El alma oscura de la política española
El excepcional periodista John Carlin, residente en Barcelona por largo tiempo, lanza su reproche a los dos nacionalismos en pugna en la independencia catalana.
e levanto aquí en Londres antes del amanecer, leo lo último sobre los acontecimientos en Catalunya y pienso qué feo que es todo esto. Qué feo y qué doloroso y qué decepcionante.
Esperaba más de España, el país donde nació mi madre, donde he vivido quince de los últimos diecinueve años, donde me he propuesto vivir –en Catalunya, sea independiente o no– la mayor parte del resto de los días que me quedan. La gente es más simpática, noble y generosa que en cualquiera de los otros siete países en los que he vivido. Comparado con los más de 70 países que he visitado, es un buen lugar para ser un inmigrante; es un buen país para ser homosexual, para ser mujer, para ser un niño o un anciano. Hay tanto en España que es admirable, envidiable, moderno y ejemplar.

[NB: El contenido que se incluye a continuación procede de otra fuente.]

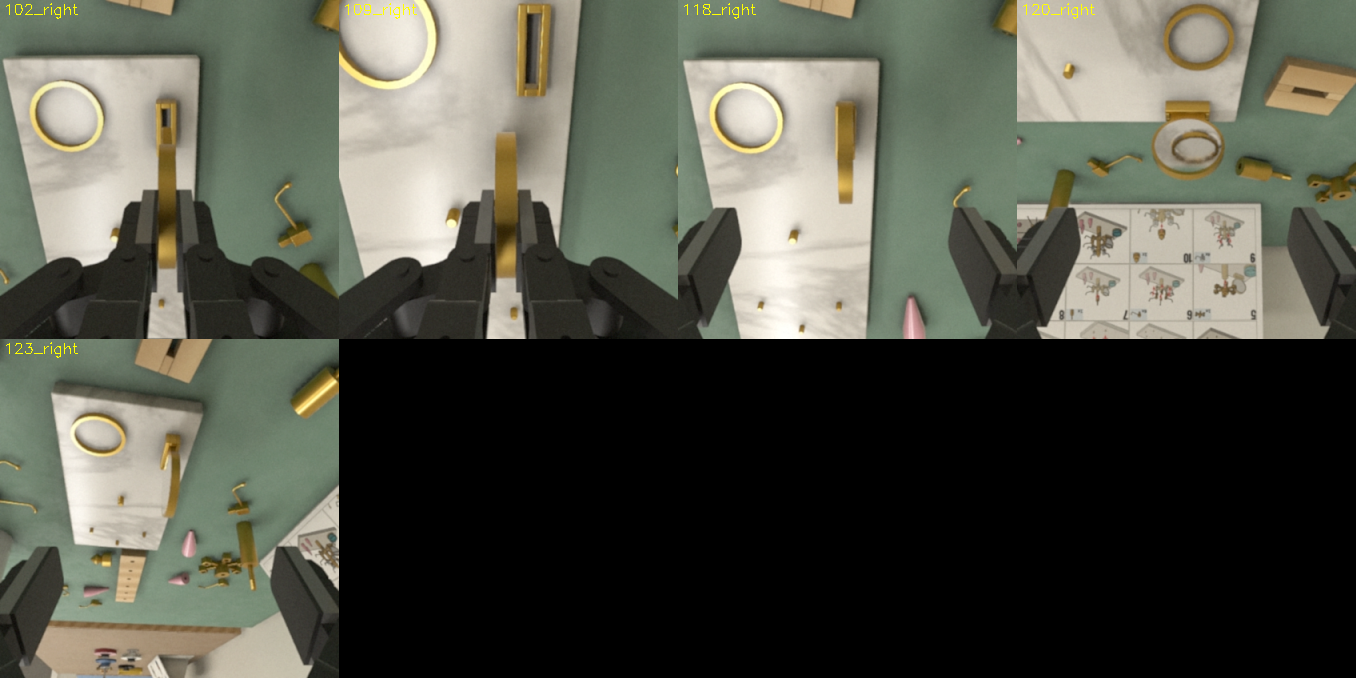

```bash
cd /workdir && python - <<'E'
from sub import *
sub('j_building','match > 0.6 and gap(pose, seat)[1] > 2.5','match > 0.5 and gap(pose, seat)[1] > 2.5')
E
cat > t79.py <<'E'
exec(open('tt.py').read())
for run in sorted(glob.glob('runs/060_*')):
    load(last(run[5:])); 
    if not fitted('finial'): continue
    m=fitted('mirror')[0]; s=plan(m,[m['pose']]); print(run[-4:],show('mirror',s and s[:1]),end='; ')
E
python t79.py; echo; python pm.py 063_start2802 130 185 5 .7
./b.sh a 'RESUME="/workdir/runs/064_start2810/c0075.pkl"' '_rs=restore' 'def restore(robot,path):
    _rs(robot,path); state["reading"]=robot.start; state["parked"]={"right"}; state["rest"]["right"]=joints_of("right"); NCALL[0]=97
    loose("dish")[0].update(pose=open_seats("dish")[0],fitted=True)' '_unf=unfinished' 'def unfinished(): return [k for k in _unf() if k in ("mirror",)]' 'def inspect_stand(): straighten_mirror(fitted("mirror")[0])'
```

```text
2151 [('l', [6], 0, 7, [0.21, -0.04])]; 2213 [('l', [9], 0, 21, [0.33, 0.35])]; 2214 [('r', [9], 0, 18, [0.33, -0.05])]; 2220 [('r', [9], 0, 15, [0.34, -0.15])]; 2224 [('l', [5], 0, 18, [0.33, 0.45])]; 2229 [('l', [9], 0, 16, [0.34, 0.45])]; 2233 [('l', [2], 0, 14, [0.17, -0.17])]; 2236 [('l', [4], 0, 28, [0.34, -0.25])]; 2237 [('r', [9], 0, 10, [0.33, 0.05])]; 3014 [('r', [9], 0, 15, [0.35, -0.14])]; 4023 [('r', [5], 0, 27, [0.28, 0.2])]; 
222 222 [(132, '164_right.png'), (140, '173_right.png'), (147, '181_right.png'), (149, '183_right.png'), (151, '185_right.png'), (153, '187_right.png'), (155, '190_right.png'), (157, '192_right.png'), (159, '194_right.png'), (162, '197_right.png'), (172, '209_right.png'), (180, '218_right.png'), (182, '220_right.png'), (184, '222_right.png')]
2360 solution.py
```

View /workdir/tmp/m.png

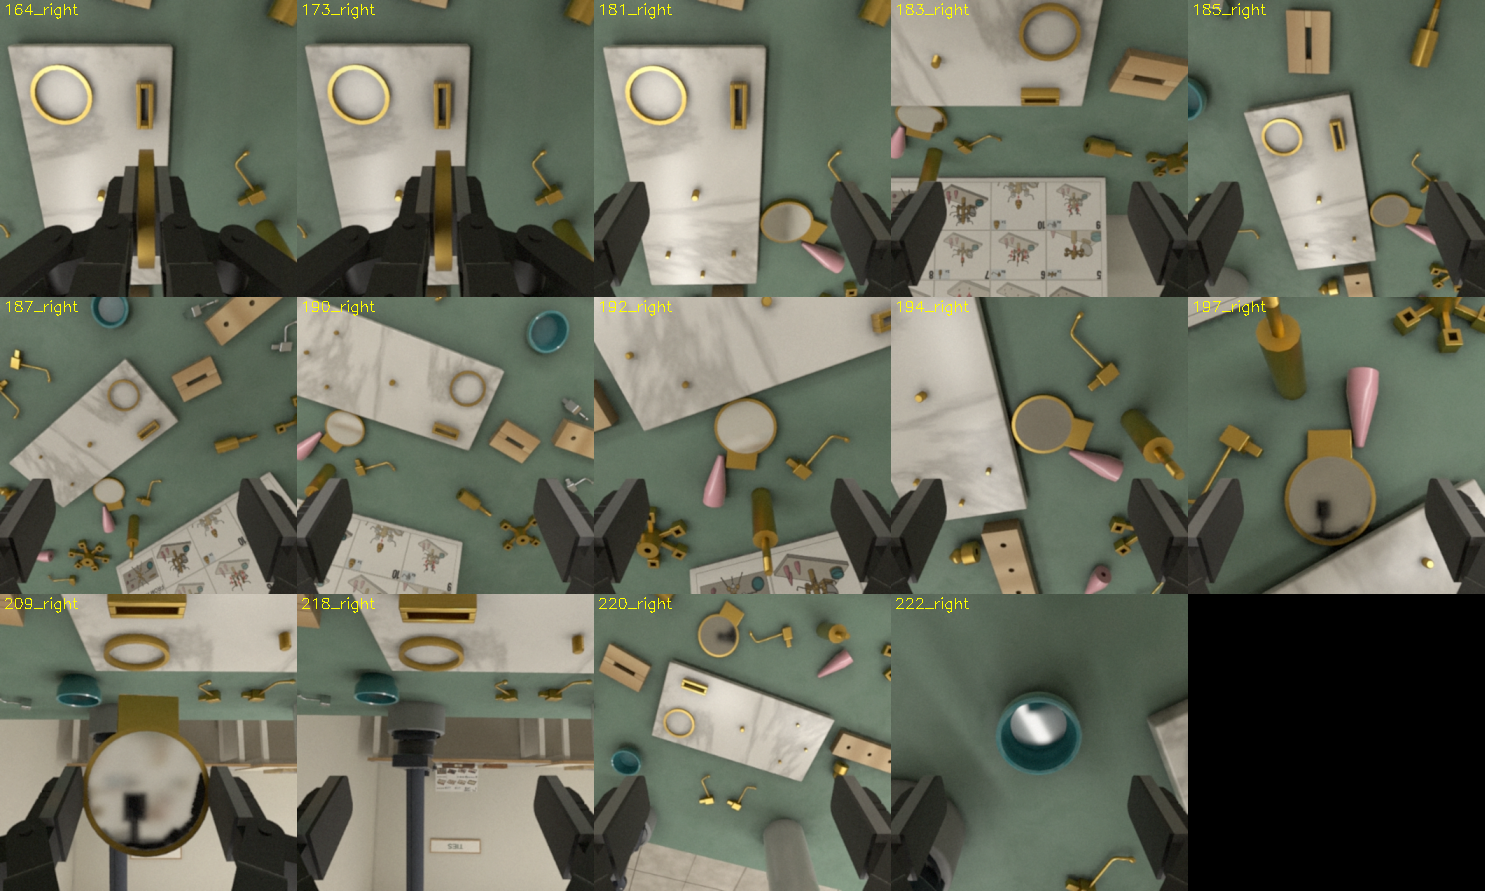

Es por todo esto que me decepciona y me deprime tanto constatar lo primitiva que sigue siendo la joven democracia española, en particular lo desquiciada que se vuelve cuando entra en juego el tema de la soberanía territorial. Tanto yo como mis muchos amigos extranjeros que conocen bien España y la aman, hemos descubierto en las últimas semanas del drama catalán algo oscuro en el alma política de este país que hubiéramos preferido no ver.
Esto no es tomar una posición a favor de la independencia. Creo que sin excepción, todos mis amigos nacidos fuera comparten mi rechazo al independentismo. No me gusta el antagonismo que define la esencia del sentimiento nacionalista, siempre y en todos los lugares; sospecho que el precio económico de abandonar España sería catastrófico para Catalunya, en cuyo suelo, por cierto, tengo todos mis ahorros.
Catastrófica también la decisión del ex presidente del Govern Carles Puigdemont, hoy en Bélgica, y los demás políticos independentistas de optar no por convocar elecciones la semana pasada, sino por declarar la independencia unilateral. ¡Y hacerlo sobre la base de la supuesta legitimidad de un referéndum que nunca fue un referéndum! Aquello del 1 de octubre fue una protesta masiva con más teatro que sustancia electoral. No sólo el presidente Trump vive en un mundo de realidades alternativas.
Pero no fue esto lo que me abrumó esta mañana al despertarme. Lo que me abrumó fue la claridad con la que vi la mezcla de ira, odio o revanchismo o quién sabe qué complejos que motivan las acciones políticas de aquellos señores y señoras del establishment político español, pero especialmente los del Partido Popular con las ganas locas que han tenido de imponer su autoridad sobre Catalunya. Lo vi y lo entendí cuando me vino a la mente el momento más revelador y siniestro de los días locos en los que vivimos: la rabiosa ovación que Mariano Rajoy recibió de sus correligionarios en el Senado tras su discurso el viernes en el que se exculpó de toda responsabilidad por el actual desmadre (otra realidad alternativa), insistió en que el que pecó fue Puigdemont “y sólo Puigdemont” y exigió la imposición del artículo 155. Sí, Puigdemont se lo acabó poniendo en bandeja, pero es muy difícil evitar la conclusión de que para Rajoy y compañía invadir y ocupar Catalunya políticamente siempre fue el primer recurso, no el último. Que aprobar el artículo 155, la oscuridad hecha ley, fue motivo no de lamentación sino de festejo.